Govt ‘thanks’ French ethical hacker who flagged Aarogya Setu, but dismisses security concern

New Delhi: The Narendra Modi government Wednesday said no data or security breach has been identified in Aarogya Setu, after an ethical hacker raised concerns about a potential security issue in the app.

Aarogya Setu is the government’s mobile application, launched last month, to help in contact-tracing Covid-19 cases and disseminating medical advisories to users.

“Hi @SetuAarogya, A security issue has been found in your app. The privacy of 90 million Indians is at stake. Can you contact me in private?
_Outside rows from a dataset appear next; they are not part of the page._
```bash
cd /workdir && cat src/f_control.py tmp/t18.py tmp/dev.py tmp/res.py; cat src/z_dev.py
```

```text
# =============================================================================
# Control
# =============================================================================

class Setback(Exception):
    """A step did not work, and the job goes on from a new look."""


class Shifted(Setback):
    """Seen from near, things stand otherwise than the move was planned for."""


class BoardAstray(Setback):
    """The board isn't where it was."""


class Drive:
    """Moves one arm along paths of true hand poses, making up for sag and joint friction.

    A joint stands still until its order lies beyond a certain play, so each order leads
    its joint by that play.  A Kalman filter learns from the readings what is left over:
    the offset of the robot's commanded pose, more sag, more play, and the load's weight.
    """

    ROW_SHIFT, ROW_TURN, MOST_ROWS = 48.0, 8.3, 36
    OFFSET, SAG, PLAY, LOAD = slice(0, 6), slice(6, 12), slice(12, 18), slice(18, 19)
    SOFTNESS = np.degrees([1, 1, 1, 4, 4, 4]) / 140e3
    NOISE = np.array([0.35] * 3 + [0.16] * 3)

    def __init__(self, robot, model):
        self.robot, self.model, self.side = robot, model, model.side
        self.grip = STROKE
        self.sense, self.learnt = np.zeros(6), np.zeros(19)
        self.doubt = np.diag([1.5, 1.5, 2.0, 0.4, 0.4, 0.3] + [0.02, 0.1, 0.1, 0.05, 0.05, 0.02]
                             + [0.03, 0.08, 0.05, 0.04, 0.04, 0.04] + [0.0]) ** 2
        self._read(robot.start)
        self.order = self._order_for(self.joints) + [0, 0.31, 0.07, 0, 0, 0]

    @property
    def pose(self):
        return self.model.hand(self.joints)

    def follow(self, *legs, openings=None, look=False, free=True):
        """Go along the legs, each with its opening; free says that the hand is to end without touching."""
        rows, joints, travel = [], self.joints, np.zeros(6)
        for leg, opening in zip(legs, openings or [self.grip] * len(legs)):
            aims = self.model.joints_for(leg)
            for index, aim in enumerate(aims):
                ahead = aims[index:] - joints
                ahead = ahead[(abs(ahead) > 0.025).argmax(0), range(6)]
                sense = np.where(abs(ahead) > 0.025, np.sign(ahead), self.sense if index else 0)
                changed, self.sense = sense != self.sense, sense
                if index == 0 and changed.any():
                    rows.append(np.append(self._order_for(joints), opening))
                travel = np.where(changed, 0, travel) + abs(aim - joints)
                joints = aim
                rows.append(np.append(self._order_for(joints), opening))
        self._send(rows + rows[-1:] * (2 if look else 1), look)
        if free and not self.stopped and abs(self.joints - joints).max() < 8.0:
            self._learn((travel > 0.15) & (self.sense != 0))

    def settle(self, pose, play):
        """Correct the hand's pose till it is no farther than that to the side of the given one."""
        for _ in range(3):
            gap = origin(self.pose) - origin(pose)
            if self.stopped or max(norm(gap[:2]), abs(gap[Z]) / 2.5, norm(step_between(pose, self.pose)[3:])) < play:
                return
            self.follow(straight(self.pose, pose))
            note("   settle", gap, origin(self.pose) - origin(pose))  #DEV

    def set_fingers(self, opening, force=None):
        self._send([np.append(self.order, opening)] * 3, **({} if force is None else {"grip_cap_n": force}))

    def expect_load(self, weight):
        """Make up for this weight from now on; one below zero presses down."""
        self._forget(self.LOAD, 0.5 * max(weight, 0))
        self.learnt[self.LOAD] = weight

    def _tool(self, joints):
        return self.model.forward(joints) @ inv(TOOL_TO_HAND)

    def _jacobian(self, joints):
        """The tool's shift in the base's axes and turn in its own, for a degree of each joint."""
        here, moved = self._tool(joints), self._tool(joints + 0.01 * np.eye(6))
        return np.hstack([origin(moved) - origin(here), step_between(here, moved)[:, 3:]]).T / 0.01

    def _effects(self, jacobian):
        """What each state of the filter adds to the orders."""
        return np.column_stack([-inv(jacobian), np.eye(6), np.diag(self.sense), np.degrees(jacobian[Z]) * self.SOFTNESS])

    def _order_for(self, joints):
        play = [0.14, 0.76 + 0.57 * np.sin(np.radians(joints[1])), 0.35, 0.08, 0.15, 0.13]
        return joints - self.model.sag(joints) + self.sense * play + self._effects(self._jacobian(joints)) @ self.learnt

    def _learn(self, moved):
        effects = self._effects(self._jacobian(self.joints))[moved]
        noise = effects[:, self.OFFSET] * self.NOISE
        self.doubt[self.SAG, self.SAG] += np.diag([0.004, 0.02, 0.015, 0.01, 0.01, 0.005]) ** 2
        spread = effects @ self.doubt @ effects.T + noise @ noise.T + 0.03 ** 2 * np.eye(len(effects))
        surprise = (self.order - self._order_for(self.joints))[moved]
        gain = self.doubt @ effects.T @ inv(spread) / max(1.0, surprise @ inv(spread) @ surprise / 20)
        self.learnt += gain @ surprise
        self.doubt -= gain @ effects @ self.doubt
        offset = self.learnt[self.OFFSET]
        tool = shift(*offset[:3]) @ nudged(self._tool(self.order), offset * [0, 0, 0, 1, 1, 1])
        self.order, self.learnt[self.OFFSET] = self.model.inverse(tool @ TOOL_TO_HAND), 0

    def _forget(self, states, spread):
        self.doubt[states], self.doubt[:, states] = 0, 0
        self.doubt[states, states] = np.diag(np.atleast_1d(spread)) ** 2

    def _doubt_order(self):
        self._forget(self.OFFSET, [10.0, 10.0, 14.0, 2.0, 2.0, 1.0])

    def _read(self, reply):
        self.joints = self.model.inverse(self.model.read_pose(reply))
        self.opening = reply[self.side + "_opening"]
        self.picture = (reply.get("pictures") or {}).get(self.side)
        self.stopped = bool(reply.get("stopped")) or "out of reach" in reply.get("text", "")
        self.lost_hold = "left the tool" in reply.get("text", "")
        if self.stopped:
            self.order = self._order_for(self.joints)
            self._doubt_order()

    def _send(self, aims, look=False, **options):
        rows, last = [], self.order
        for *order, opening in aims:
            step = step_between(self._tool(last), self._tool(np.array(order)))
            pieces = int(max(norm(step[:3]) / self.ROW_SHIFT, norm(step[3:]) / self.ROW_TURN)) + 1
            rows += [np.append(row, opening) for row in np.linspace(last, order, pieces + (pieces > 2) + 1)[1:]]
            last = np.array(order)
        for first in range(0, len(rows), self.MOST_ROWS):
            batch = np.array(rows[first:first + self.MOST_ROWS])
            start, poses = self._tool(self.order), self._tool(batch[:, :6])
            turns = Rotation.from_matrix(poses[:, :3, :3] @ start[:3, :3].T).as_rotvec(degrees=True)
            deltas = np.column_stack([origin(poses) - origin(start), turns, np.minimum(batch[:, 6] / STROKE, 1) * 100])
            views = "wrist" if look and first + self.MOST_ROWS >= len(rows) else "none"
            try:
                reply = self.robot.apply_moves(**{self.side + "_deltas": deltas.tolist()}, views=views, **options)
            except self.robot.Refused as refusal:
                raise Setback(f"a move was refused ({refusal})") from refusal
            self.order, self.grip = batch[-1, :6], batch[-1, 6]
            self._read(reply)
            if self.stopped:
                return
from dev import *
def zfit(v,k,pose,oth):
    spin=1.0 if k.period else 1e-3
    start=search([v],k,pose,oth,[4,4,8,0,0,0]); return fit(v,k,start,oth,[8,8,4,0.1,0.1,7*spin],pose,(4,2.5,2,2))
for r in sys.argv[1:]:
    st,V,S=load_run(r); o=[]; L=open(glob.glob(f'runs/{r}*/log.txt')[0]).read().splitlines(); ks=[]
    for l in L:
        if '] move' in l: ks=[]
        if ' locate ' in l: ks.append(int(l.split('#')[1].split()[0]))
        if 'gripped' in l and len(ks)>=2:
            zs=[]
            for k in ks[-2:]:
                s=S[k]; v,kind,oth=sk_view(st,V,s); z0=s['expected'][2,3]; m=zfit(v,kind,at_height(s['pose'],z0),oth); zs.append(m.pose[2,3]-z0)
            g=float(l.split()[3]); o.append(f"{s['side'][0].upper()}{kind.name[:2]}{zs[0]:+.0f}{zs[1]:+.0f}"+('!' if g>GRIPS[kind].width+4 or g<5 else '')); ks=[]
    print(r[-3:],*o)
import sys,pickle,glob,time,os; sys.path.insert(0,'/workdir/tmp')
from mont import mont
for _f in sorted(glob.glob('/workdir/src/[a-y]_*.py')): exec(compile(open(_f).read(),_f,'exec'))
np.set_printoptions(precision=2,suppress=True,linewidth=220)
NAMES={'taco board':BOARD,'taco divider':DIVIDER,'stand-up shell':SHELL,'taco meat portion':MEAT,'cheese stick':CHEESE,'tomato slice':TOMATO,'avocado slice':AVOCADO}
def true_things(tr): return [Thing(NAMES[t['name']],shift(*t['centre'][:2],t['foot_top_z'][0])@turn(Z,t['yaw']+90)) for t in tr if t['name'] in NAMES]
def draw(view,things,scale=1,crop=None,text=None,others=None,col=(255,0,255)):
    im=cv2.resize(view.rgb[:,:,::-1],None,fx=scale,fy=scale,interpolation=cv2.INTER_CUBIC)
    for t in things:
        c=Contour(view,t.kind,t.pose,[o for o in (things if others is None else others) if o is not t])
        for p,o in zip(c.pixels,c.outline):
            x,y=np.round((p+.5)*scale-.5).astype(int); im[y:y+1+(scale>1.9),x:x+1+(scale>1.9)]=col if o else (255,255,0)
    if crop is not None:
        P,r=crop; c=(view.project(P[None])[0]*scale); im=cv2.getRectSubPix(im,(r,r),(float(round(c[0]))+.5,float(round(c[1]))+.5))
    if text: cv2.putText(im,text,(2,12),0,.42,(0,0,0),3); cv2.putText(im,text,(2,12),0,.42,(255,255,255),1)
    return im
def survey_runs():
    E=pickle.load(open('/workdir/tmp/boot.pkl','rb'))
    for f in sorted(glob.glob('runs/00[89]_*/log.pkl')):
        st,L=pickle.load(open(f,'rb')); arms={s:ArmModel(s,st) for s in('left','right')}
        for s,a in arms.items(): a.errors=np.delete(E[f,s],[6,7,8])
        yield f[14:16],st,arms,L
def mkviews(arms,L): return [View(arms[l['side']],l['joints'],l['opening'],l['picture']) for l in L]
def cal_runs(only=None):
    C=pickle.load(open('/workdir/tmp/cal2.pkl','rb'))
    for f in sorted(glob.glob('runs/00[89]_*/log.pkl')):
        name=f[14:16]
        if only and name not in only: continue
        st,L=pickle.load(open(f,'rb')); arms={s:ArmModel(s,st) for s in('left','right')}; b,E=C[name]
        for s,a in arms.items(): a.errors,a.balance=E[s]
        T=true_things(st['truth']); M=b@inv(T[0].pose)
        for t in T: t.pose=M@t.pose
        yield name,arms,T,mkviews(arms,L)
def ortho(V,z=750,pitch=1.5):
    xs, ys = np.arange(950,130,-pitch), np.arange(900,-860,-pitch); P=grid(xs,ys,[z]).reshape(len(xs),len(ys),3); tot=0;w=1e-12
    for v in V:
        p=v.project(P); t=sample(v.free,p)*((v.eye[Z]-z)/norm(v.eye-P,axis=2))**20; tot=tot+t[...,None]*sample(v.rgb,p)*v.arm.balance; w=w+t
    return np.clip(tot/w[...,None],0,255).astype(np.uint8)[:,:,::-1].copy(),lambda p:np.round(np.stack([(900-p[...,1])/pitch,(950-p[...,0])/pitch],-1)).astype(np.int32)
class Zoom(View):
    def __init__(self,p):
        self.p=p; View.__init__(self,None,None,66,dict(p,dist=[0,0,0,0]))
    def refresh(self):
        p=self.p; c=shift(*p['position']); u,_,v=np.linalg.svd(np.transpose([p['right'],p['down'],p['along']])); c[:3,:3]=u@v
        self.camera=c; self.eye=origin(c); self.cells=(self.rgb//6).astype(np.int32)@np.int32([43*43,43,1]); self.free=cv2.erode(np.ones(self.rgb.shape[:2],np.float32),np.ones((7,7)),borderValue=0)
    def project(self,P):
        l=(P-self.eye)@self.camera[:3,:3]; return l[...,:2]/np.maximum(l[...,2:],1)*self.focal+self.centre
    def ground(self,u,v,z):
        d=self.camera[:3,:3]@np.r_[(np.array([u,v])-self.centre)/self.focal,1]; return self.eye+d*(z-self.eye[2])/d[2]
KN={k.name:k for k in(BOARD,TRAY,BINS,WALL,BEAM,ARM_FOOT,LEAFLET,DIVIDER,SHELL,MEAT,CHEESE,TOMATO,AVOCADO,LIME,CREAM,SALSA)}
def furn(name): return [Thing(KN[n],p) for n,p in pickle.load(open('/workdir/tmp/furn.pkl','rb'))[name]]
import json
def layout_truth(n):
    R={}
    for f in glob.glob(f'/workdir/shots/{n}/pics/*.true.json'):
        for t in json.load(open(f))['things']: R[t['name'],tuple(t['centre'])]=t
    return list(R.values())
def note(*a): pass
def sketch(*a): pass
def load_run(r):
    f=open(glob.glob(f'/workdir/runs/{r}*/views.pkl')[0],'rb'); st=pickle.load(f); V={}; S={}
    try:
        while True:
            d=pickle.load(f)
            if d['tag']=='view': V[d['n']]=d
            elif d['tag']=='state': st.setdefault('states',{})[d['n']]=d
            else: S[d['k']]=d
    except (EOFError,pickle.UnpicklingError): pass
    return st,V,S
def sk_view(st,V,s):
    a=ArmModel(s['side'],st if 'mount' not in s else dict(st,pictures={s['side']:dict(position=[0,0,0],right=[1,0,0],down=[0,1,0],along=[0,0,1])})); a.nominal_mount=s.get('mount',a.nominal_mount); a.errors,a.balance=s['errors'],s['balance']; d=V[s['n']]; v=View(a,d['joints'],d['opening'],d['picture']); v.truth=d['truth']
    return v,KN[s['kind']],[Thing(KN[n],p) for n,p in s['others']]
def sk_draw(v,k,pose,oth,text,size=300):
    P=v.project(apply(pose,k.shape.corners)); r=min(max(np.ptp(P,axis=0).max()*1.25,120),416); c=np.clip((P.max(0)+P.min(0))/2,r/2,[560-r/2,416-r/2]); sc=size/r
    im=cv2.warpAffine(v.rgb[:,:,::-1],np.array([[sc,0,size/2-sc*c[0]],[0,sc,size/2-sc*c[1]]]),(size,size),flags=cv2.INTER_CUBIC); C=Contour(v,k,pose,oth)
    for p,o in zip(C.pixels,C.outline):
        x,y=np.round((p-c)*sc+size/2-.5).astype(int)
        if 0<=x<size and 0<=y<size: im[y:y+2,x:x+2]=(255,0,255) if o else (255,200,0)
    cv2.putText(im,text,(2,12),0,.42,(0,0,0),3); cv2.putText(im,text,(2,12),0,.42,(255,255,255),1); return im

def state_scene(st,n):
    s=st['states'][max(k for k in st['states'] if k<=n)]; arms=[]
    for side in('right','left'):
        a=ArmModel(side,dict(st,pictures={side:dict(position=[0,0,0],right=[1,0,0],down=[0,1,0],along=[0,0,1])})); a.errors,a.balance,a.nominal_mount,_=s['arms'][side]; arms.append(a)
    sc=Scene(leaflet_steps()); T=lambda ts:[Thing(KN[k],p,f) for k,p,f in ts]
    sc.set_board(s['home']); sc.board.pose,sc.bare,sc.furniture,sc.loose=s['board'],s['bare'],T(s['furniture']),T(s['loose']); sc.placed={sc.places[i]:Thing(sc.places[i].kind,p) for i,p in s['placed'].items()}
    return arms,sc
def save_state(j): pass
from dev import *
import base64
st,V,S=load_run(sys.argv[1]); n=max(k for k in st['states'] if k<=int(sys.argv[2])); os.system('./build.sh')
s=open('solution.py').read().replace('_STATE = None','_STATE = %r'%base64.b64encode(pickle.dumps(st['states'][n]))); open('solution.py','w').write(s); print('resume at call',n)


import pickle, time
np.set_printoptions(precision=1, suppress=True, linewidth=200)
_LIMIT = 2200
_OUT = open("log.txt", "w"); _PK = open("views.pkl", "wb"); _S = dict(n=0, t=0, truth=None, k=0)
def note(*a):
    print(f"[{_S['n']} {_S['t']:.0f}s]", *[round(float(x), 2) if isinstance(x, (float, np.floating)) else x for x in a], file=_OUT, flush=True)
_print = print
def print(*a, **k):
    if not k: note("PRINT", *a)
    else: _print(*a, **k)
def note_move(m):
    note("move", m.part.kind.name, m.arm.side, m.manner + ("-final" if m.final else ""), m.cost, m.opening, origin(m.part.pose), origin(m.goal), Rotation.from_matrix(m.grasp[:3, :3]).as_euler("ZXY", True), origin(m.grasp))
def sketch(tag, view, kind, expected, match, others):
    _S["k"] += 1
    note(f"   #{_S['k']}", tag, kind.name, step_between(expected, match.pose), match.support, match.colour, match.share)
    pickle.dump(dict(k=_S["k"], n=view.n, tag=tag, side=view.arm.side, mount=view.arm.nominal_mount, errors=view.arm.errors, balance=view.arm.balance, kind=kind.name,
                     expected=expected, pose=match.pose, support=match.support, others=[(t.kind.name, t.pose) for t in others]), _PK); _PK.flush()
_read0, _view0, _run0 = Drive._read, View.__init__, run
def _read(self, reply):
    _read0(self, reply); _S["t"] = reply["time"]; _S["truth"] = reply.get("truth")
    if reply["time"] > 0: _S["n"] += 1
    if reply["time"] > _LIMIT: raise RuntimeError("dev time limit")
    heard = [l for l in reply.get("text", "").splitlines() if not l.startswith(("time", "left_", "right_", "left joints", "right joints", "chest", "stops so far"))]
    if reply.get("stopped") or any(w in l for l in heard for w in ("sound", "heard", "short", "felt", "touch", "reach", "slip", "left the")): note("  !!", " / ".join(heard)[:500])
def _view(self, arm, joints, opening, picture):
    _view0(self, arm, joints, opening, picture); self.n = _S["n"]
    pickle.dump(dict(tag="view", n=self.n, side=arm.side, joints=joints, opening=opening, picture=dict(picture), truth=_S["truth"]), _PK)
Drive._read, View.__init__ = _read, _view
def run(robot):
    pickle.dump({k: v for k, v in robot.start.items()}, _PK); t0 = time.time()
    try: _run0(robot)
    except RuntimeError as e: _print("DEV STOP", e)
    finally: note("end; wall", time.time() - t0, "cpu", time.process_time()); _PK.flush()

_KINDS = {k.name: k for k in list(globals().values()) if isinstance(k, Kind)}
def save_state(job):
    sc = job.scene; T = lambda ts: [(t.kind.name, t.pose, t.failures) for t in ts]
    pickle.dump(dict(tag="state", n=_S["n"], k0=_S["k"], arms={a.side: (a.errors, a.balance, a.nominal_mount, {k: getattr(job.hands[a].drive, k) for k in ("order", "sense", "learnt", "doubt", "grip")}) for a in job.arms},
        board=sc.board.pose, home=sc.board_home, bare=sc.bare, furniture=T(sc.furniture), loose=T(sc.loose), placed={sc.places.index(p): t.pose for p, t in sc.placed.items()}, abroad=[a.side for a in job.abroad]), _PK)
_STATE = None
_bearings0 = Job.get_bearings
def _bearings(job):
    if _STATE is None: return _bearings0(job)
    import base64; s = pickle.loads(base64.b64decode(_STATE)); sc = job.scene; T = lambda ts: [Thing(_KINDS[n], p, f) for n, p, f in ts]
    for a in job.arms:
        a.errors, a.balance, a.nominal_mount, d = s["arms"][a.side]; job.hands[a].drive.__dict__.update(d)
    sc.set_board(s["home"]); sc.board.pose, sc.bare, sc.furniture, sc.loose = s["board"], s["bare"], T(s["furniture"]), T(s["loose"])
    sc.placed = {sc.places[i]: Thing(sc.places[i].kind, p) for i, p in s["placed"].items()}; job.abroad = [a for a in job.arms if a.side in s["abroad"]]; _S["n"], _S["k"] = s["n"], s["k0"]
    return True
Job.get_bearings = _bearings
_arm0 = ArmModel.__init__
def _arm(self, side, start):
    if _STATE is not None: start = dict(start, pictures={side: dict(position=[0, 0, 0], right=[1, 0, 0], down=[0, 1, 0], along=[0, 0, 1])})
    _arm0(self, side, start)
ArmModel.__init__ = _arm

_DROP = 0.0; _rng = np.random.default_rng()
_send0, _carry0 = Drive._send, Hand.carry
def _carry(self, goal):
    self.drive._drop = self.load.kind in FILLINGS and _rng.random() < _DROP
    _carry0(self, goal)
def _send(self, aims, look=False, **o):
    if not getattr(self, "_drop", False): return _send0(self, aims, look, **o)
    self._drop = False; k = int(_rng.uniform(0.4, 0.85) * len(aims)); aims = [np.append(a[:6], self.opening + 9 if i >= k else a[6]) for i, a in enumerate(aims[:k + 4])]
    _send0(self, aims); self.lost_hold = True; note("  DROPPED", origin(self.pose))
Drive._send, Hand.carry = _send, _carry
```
Regards, PS: @RahulGandhi was right,” posted Elliot Alderson, a French hacker and cyber security expert.

In a series of tweets thereafter, he claimed that the National Informatics Centre (NIC) and the Indian Computer Emergency Response Team (ICERT), both government bodies, had contacted him and he had disclosed the issue to them. However, he said, he was waiting for a fix from their end and would disclose the issue if it was not fixed within a reasonable amount of time. He also posted a screenshot of an error page.

Is the app working on your side?

— Elliot Alderson (@fs0c131y) May 5, 2020

Dismissing the claims, the government said “no personal information of any user has been proven to be at risk by this ethical hacker”.

“We are continuously testing and upgrading our systems. Team Aarogya Setu assures everyone that no data or security breach has been identified,” the government said through the app’s Twitter handle.

The use of the Aarogya Setu app, designed to warn a user if an infected person is in the vicinity, has been increasingly deployed to help track and limit the spread of Covid-19. The Centre on 4 May mandated that the app be downloaded on the phones of everyone stepping out or returning to offices from this week, while in Noida, not having the app is a punishable offence, with a jail term of up to six months.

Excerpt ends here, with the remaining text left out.